Counting BPS Operators in the Chiral Ring of N=2 Supersymmetric Gauge Theories or N=2 Braine Surgery

TL;DR

The paper tackles counting BPS operators in the chiral ring of ${\cal N}=2$ quiver gauge theories on D3 branes probing ALE singularities, where the moduli space splits into Higgs, Coulomb, and mixed branches. It introduces a surgery framework that combines branch-generating functions $H$, $C$, and their intersection $L$ into the mixed-branch function $G(\nu; t_1,t_2,t_3; \Gamma)=\dfrac{H C}{L}$, providing explicit constructions and examples. The authors derive explicit forms for the Higgs and Coulomb partition functions, analyze their intersections, and validate the approach with low-$N$ cases and the $A_n$ series, yielding compact, computable expressions. This approach clarifies how to count chiral ring operators across multiple branches and has potential implications for AdS/CFT checks, black hole microstate counting, and broader classes of quiver theories.
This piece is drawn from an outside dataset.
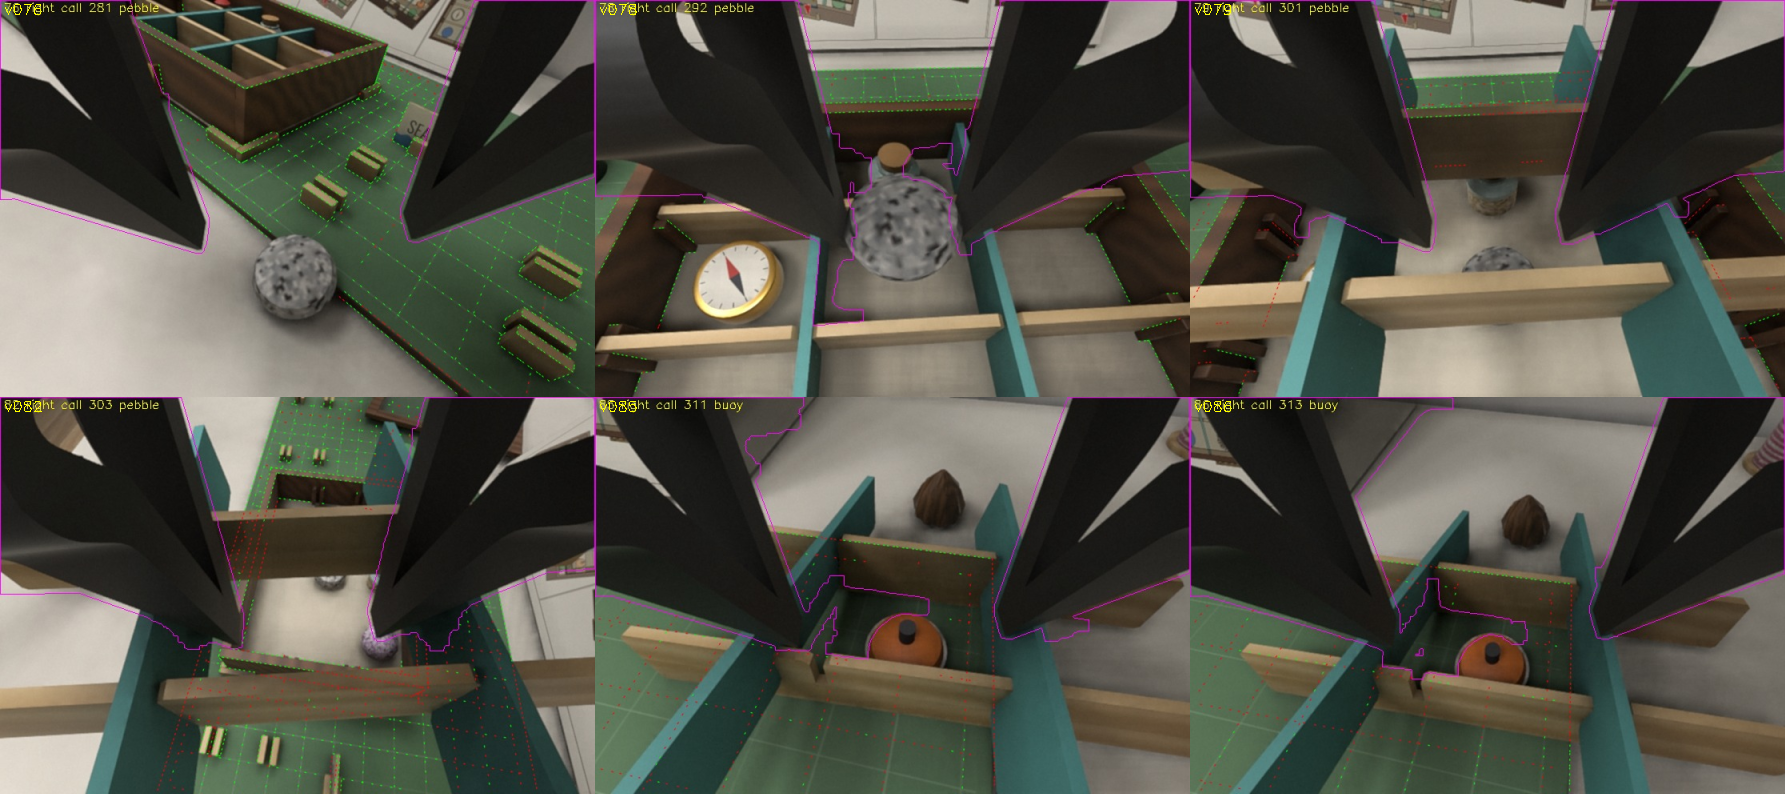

The results offer a practical toolkit for exact operator counting in a broad class of ${\cal N}=2$ gauge theories with rich moduli spaces.

Abstract

This note is presenting the generating functions which count the BPS operators in the chiral ring of a N=2 quiver gauge theory that lives on N D3 branes probing an ALE singularity. The difficulty in this computation arises from the fact that this quiver gauge theory has a moduli space of vacua that splits into many branches -- the Higgs, the Coulomb and mixed branches. As a result there can be operators which explore those different branches and the counting gets complicated by having to deal with such operators while avoiding over or under counting. The solution to this problem turns out to be very elegant and is presented in this note. Some surprises with "surgery" of generating functions arises.